Id book a couple of weeks in London in an Airbnb. Go and see your kids, hang out with them, go to the theatre etc. If you enjoy it, book again for the following month.

Basically, live your life how you want to, and let DH live his how he wants to and see how that goes. Before you think about separation or divorce.

Globules · 17/11/2025 07:26

I saw this on FB recently.

I can't comment on your decision and your life, but the grass isn't always greener and you may be swapping what you currently have for a different set of issues.

I think a very honest conversation about moving to a location with a bit of life about it would be a great start. I live in a town of 80k people, but there's something going on every night and weekend. It's always buzzing with life. London might feel too different to OH than where you are now.

All the best with this.

Lovely week away, now I’m questioning my marriage
Lovely week away, now I’m questioning my marriage
bigboykitty · 17/11/2025 07:27

Medexpert · 17/11/2025 07:24

He sounds controlling
Yet he had no issue with OP going away for a week without him. Not the behaviour of a controlling person.

How do you know?

Whyherewego · 17/11/2025 07:27

My dmum has a sort of cohabiting arrangement with my step dad.

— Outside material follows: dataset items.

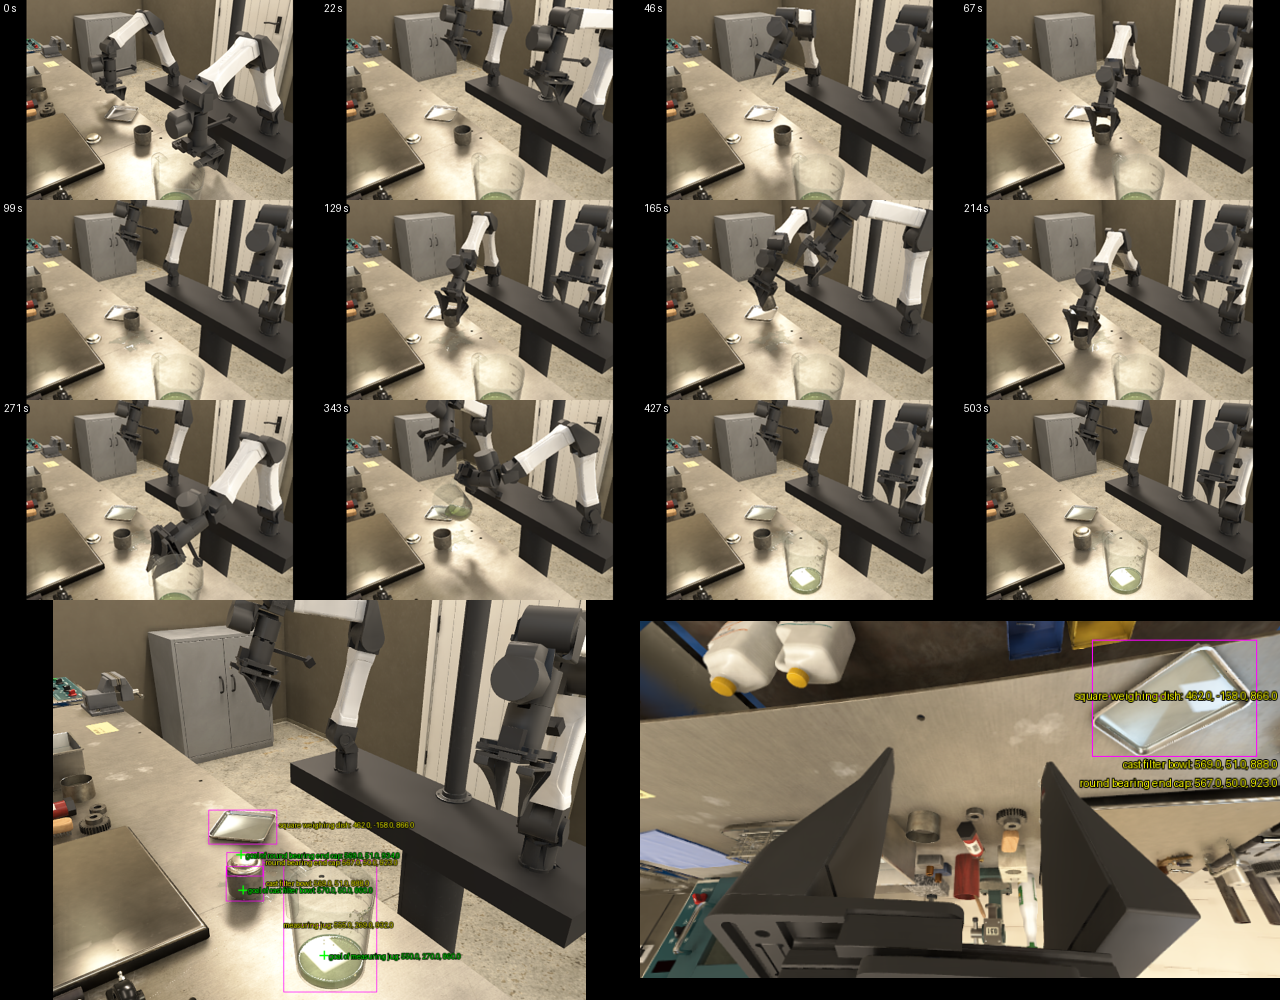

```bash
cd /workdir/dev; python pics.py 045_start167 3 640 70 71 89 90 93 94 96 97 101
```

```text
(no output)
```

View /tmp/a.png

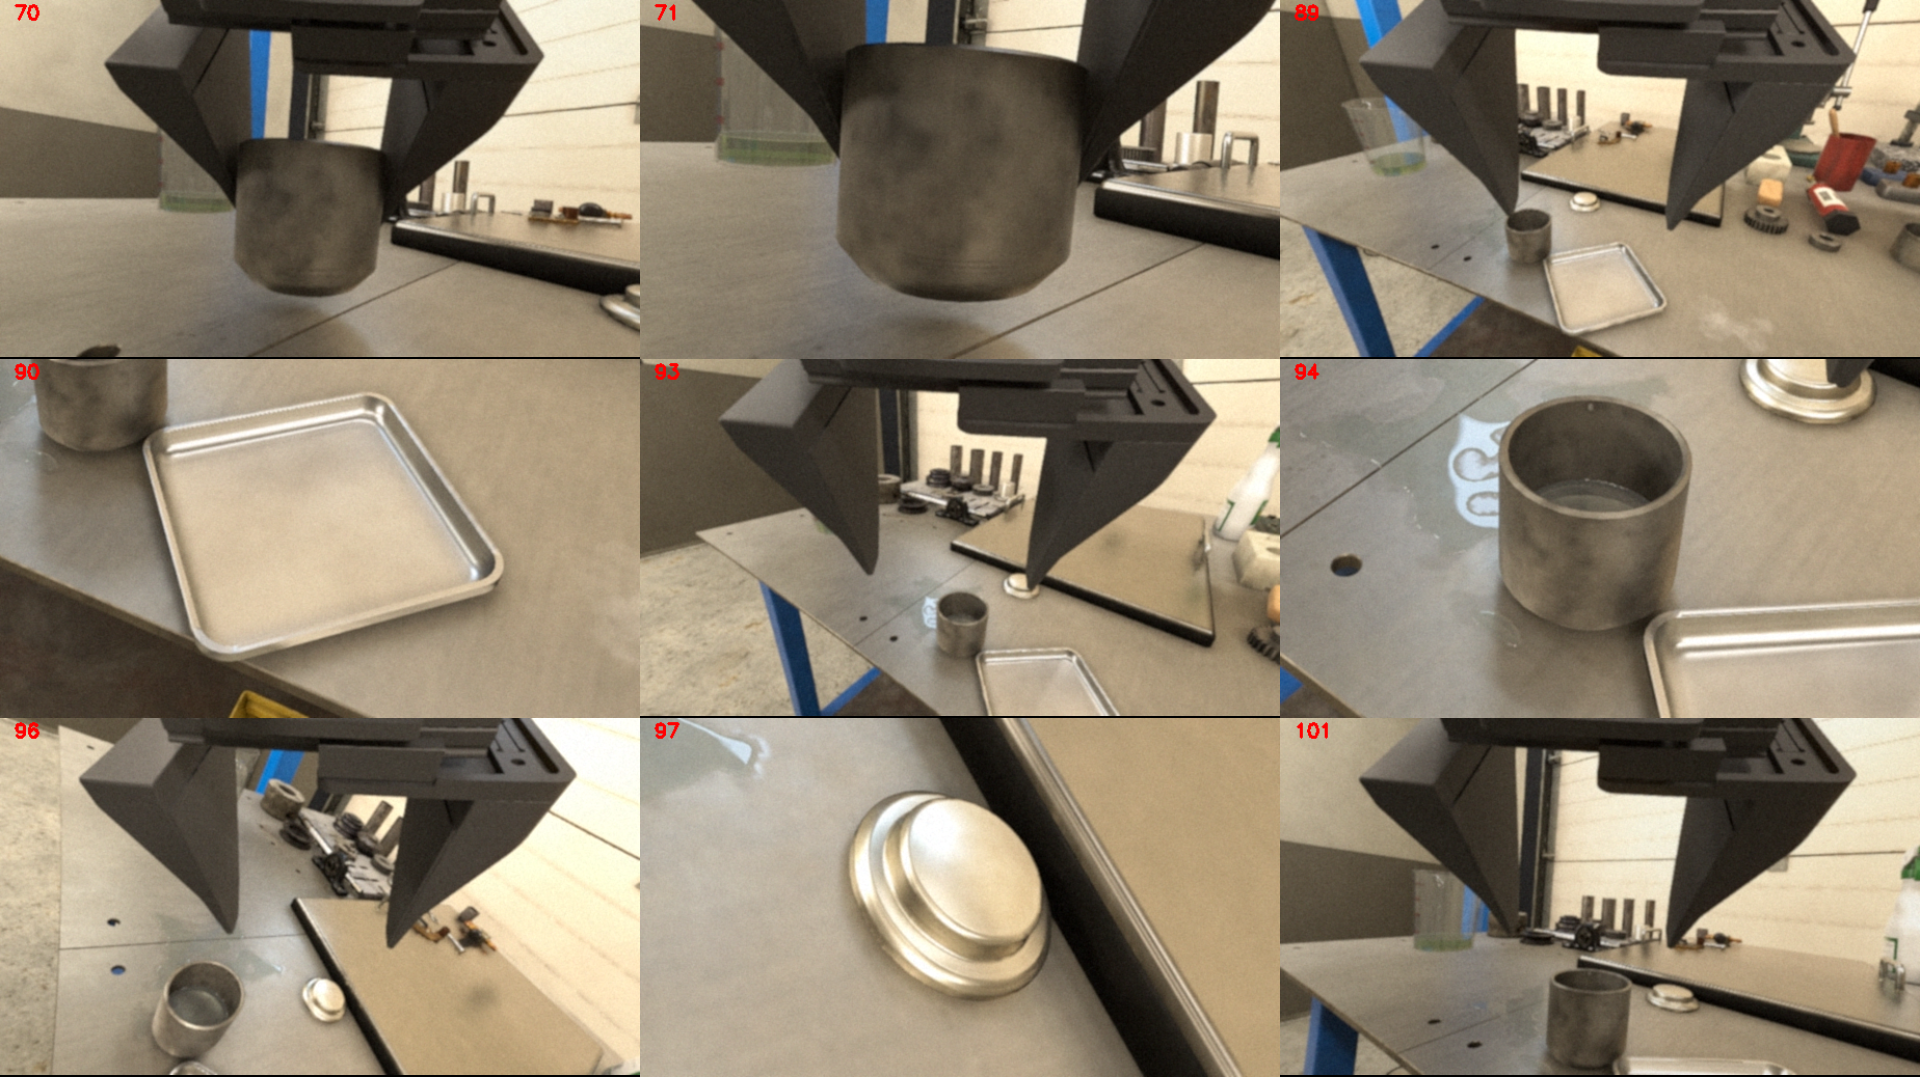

They decided not to split up but have separate bedrooms and separate hobbies and interests. They eat usually 1 meal a day together and get on fairly well as sort of housemates. If Im honest I was pretty against the arrangements at the start but it does work well for them, and if one is ill or whatever the other does help out. And now that they re much older I'm kind of glad really.
Could this sort of thing work for you? You could establish a bit of the life you want to lead without having to divorce immediately if nothing else

GeorgeMichaelsCat · 17/11/2025 07:32

SpidersAreShitheads · 17/11/2025 03:26

I would say there’s possibly an element of the grass appearing to be greener OP.

Museums, trips to the pub, chatting to strangers etc can all enrich your life undoubtedly. But depending on your personality, you may also find it a bit lonely once the novelty wears off.

I’m not suggesting you revert back to how you were living before but I do think it’s a more complex decision than it may initially appear.

Maybe some time apart from your DH is needed before you make a decision. You say there’s no mortgage or savings so could you finance maybe a couple of months in an Air BnB near your children? That would give you and your DH a proper feel for what life would be like apart. Maybe it will be the kick up the bum he needs to consider your needs, maybe you’ll miss him more than you expected, or maybe it will confirm that it’s the right move for you.

Completely agree with this

HighLadyofTheNightCourt · 17/11/2025 07:32

He tries to police what his son’s girlfriend wears? How does that manifest itself?